Kabbalism during the Middle Ages was mass movement among Jews. During this period, a popular-mythical version of the Matronite overtook and dominated the scholarly-mystical variant. The attachment among Jews to the Matronite (mother of God) had a marked resemblance to Marioloatry among Christians in the Latin countries. Kabbala mysticism was associated with the Sephardic and Hasidic elements of Judaism which also associated with the Latin countries.

Apparently, the Ashkenazi Jews were not as "irrational" and after the Jewish Enlightenment, their perspective became the dominant Orthodoxy. Still, the Sephardic practicies associated with the Sabboath, which men were instructed to keep "Holy" continued. Patai describes the rituals of Friday night which included the Seder meal and sexual consumation of the scholar and his wife as serving the purpose of reuniting God with his wife--Shekina.

Patai's original book has been expanded with new chapters covering the Shekina in greater detail. Although he stresses the importance of the theological it is not clear even yet that ordinary practicioners understand the difference between the Goddess personified and the female aspect of the One God.




92 of 104 people found the following review helpful:

Was the Hebrew God a Woman?, May 18, 1998
By A Customer

The Bible gives the impression that all ancient Jews shared a common belief system ... with only an occasional group straying from the fold. But the evidence paints a different picture. As Dr. Patai states, "... it would be strange if the Hebrew-Jewish religion, which flourished for centuries in a region of intensive goddess cults, had remained immune to them." Archaeologists have uncovered Hebrew settlements where the goddesses Asherah and Astarte-Anath were routinely worshipped.
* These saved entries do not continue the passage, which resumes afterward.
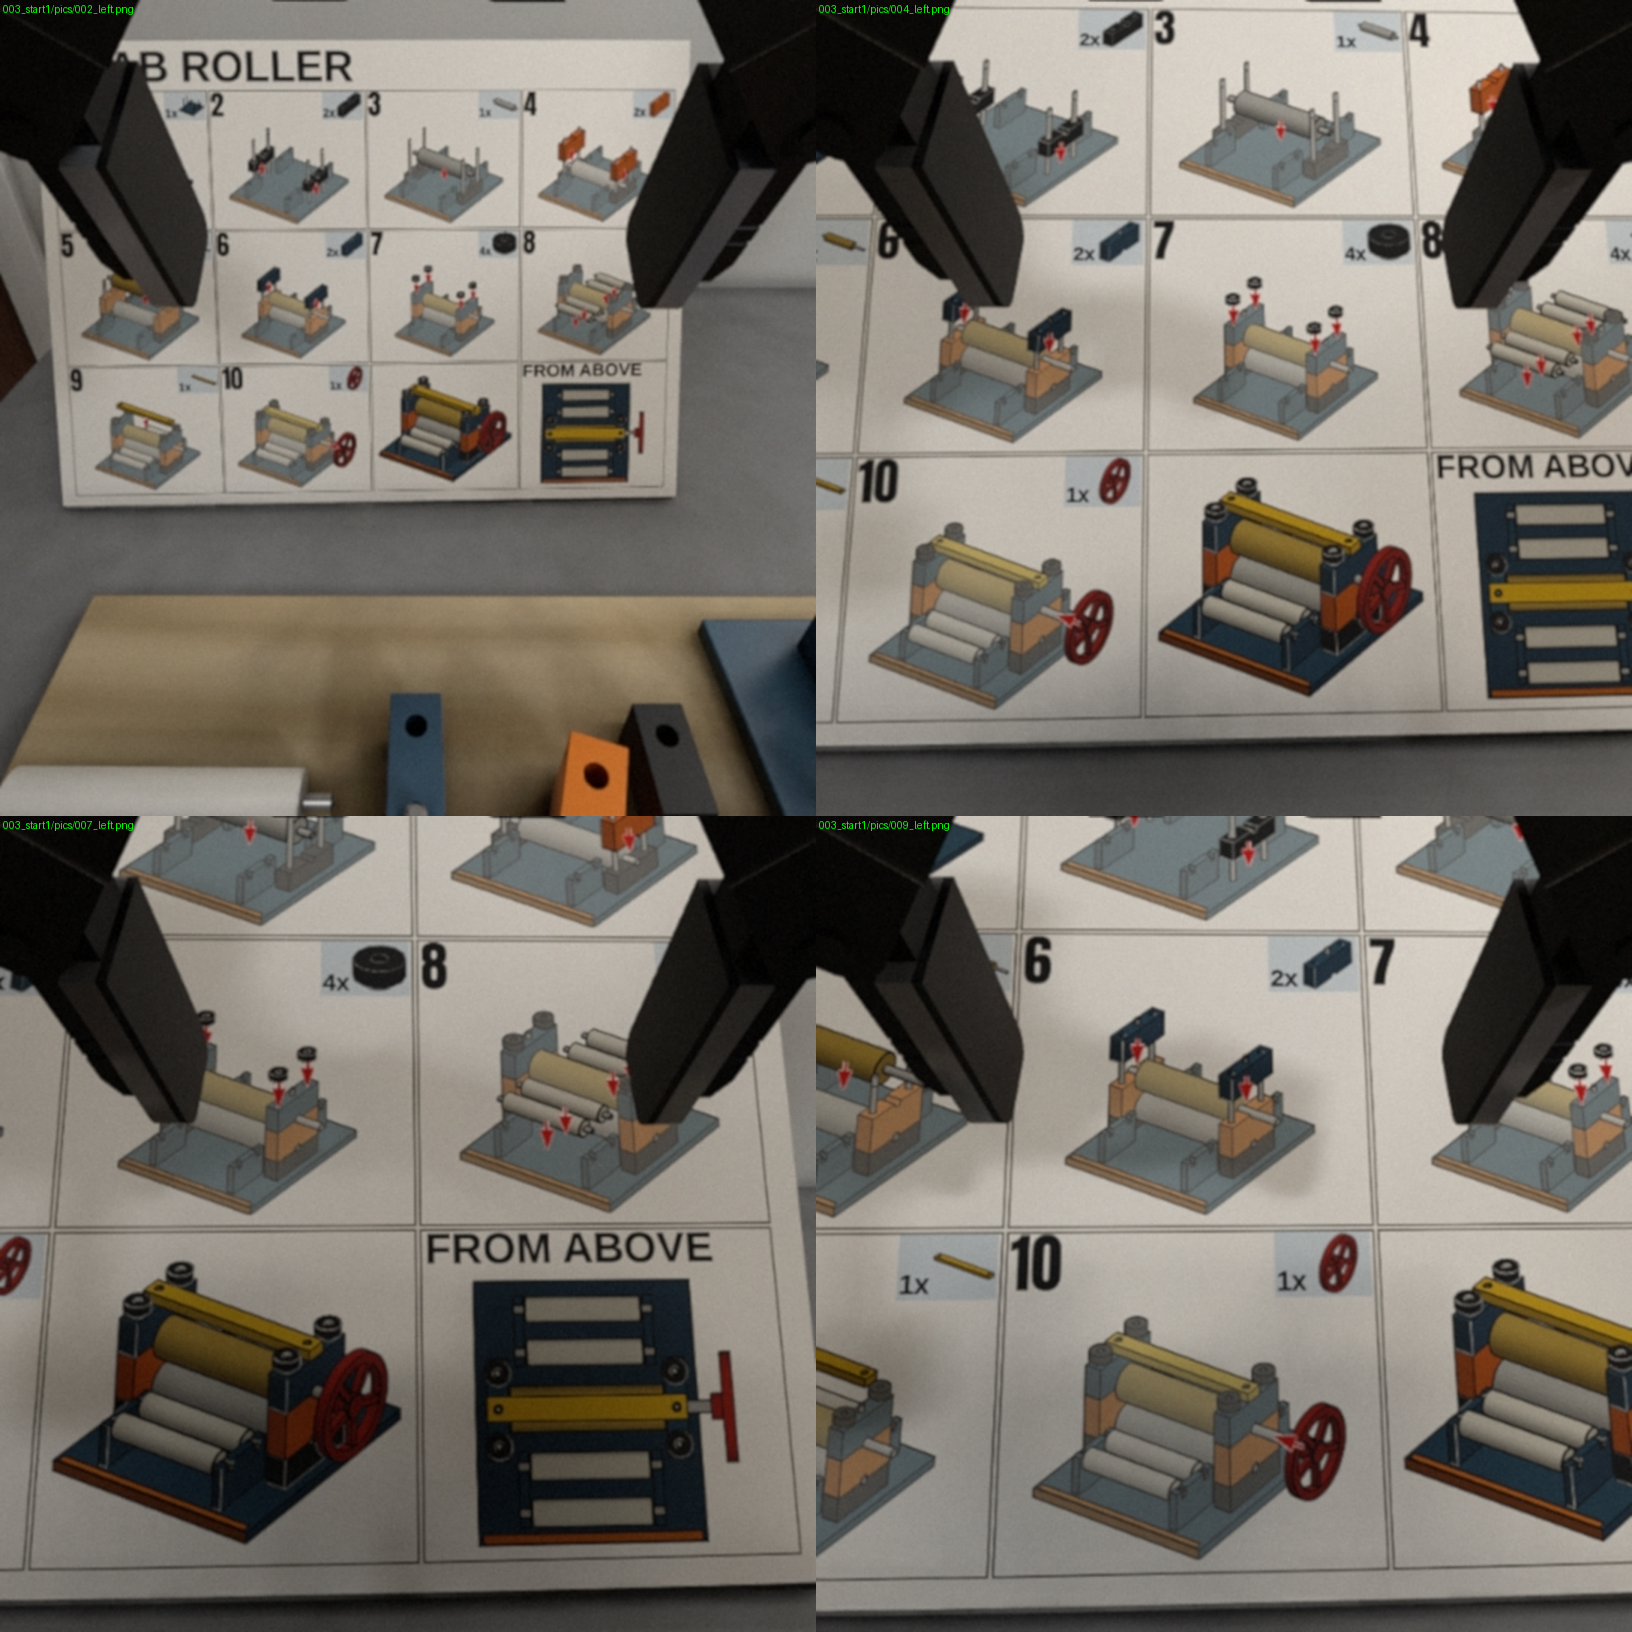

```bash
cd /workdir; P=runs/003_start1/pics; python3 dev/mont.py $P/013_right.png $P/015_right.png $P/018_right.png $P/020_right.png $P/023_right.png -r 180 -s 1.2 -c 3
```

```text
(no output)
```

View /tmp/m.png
And in fact, we find that for about 3,000 years, the Hebrews worshipped female deities which were later eradicated only by extreme pressure of the male-dominated priesthood.
And then there's the matter of the Cherubim that sat atop the Ark of the Covenant in the Holy of Holies. Fashioned by Phoenician craftsmen for Solomon and Ahab, an ivory tablet shows two winged females facing each other. And one tablet shows male and female members of the Cherubim embracing in an explicitly sexual position that embarrassed later Jewish historians ... and even the pagans were shocked when they saw it for the first time.

This cult of the feminine goddess, though often repressed, remained a part of the faith of the Jewish people. Goddesses answered the need for mother, lover, queen, intercessor ... and even today, lingers cryptically in the traditional Hebrew Sabbath invocation.


10 of 14 people found the following review helpful:

A excellent popular treatement of the subject, June 24, 2005
By Eric Maroney (Brooktondale, NY) - See all my reviews

Patai's The Hebrew Goddess is an excellent popular treatment of a subject he takes up in more technical depth in other writings (like in his Jewish Folklore, a collection of his essays). This book is enlightening; it takes an area of study that is easily overlooked or distorted in the popular imagination and the religious mind-frame, and exposes it to light. The role of the divine female and divine figures in the Abrahamic religions was a frequent stumbling block for those faiths, but more often than not, an area of expansive cross-fertilization with other religious traditions and source of profound (and at times humorous) creativity.